Preliminary comments of the BJP on the Agreement between the Government of India and the Government of the USA concerning peaceful uses of nuclear energy.

1. The BJP has been expressing its reservations regarding the Indo-US nuclear deal from the very beginning. When the Joint Statement was issued at the end of the visit of Prime Minister Manmohan Singh to Washington in July 2005, Shri Vajpayee issued a statement in which he expressed his reservations about the deal, specially with regard to its impact on our strategic nuclear programme. He had expressed his apprehension at the proposed separation plan of our nuclear facilities between civilian and military. Later, when the separation plan was presented to Parliament, we expressed our opposition to it. We warned the Government of India when the Senate Foreign Relations Committee and the House International Relations Committee of the US Congress adopted the draft bills for enabling this cooperation between the two countries. We protested strongly when the Hyde Act was passed by the US Congress. We have consistently opposed the deal in Parliament whenever discussions on this deal have taken place.

None of our fears and apprehensions was ever given serious consideration by the Government of India. No effort was ever made by it to evolve a national consensus on this vital issue of national concern before making commitments to the US. 

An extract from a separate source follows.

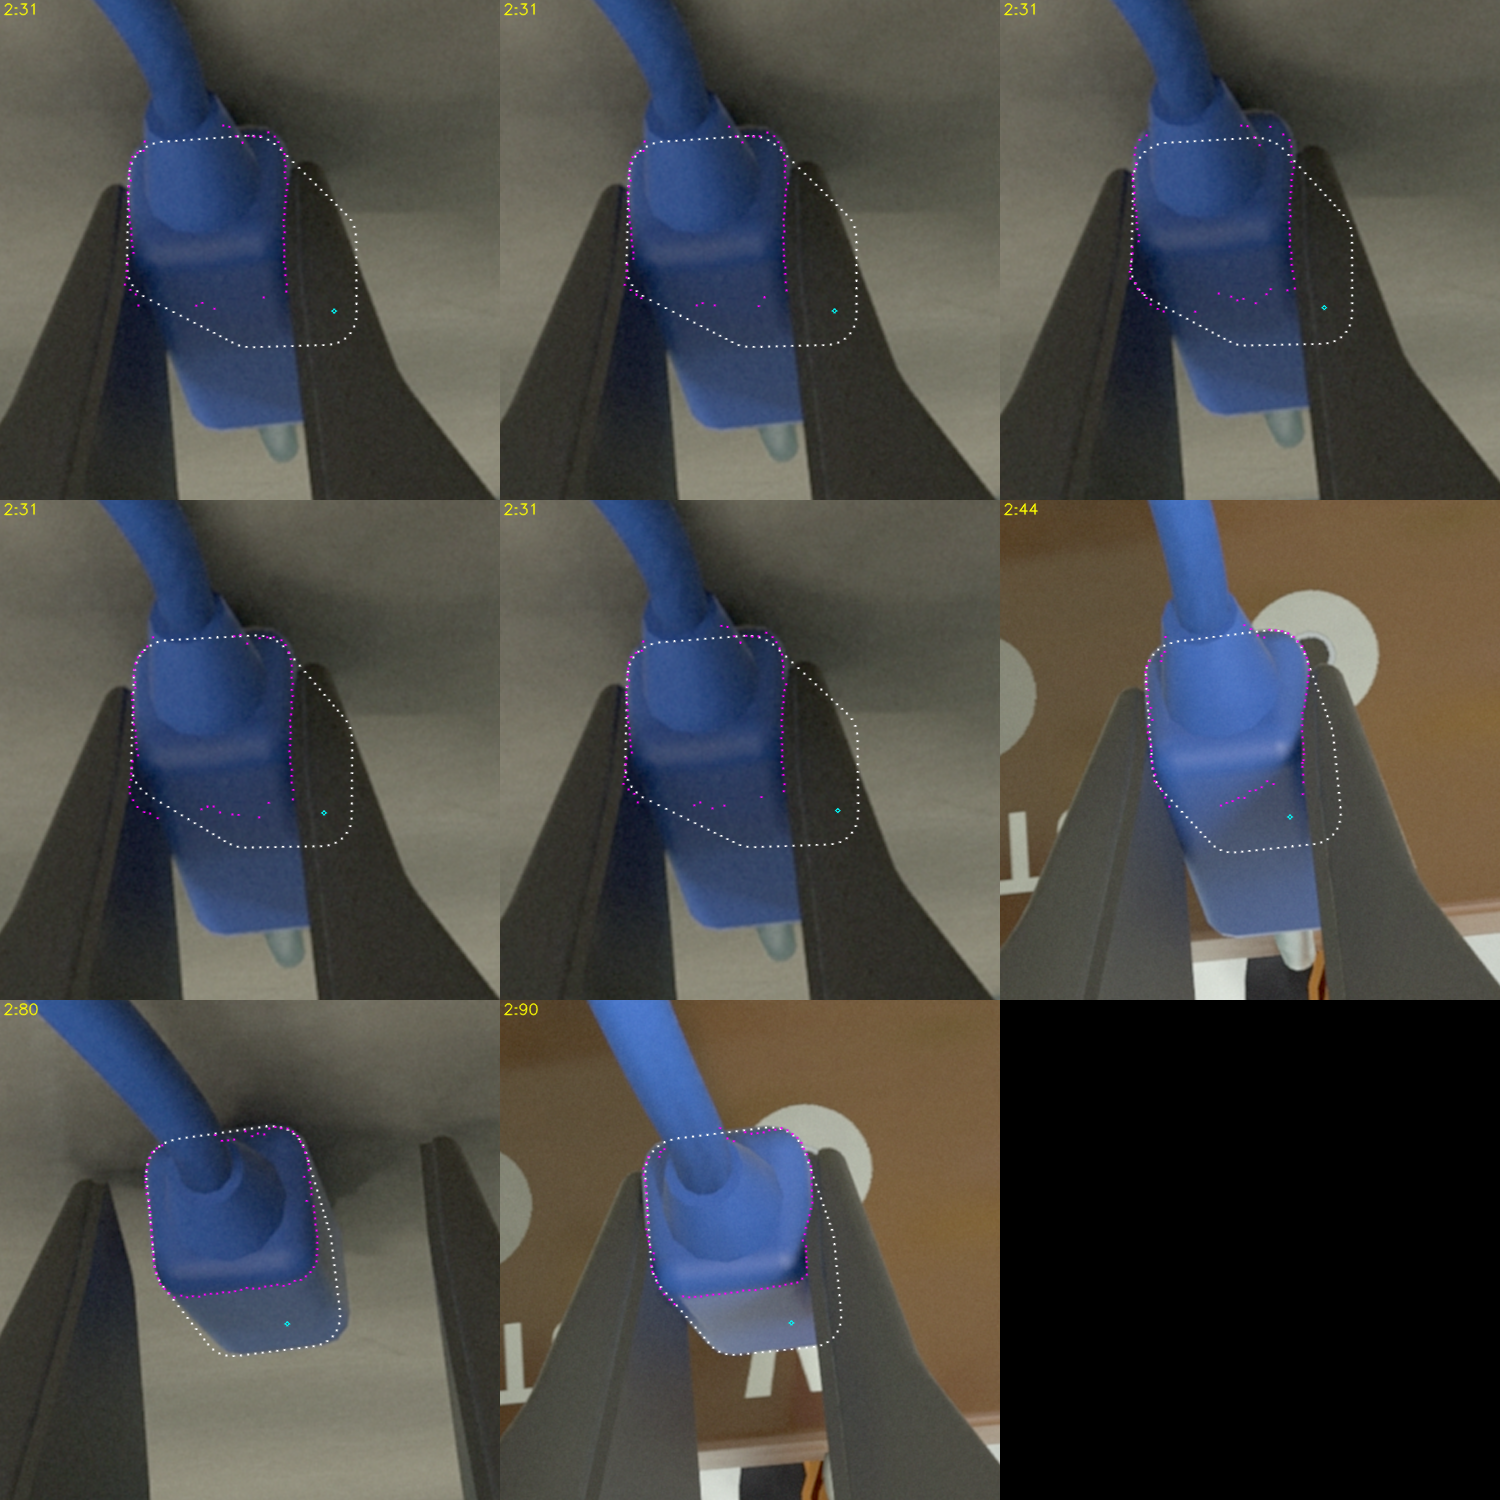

The text of the bilateral 123 Agreement has been made public on Friday, August 3, 2007. We have looked at the text and our preliminary comments are as follows:

(i) Each party is required to implement this Agreement in accordance with its national laws and regulations and its licence requirements. There is no doubt, therefore, that the implementation of this Agreement shall be governed by the provisions of the Hyde Act of 2006, the US Atomic Energy Act of 1954, which are its national laws on this subject, and its licensing requirements relating to the supply of nuclear materials to India {article 2(1)}. The confidence with which US officials have asserted that the Agreement is Hyde act bound flows from this provision. Which act will India enforce on the US? 

(ii) The Agreement is supposed to lead to full civil nuclear cooperation between the two countries yet article 2(2)(d) talks of cooperation relating to "aspects of the associated nuclear fuel cycle". Aspects mean parts and hence all aspects of the nuclear fuel cycle are not covered under this Agreement. 

(iii) According to article 5(2) of the Agreement sensitive nuclear technology, heavy water production technology, sensitive nuclear facilities and major critical components of such facilities can be transferred to India only after an amendment to this Agreement has been carried out. The provision for such transfer should have been included in this Agreement itself instead of leaving it to a future amendment. It is a peculiar arrangement. 

Under the same provision, the US will retain the right of end-use verification of all its supplies. This will ensure that American inspectors will "roam around our nuclear installations", a fear which was completely discounted by the Prime Minister while replying to the Rajya Sabha debate on 17.8.2006.

(iv) As far as fuel supplies are concerned, the commitment of the US in the Agreement is vague and futuristic. "The US is committed to seeking agreement from the US Congress to amend its domestic laws". This assurance in article 5(6)(a) of the Agreement and the assurances contained in article 5(6)(b) of the Agreement is not only bad drafting but deliberately repeats an old assurance given by the US at the time of the separation plan and remains as evasive as it was then. According to article 5(6)(c), the India specific Safeguards Agreement with the IAEA is to be negotiated on the basis of these evasive assurances and requires India to place its civilian nuclear facilities under safeguards in perpetuity.

(v) India is required under this Agreement to establish a new national reprocessing facility dedicated to reprocessing safeguarded nuclear material under IAEA safeguards. If it is an agreement between two equal parties with reciprocal commitments, is the US accepting a similar provision for its reprocessing facilities? Is any such facility being created in any country belonging to the Nuclear Five? 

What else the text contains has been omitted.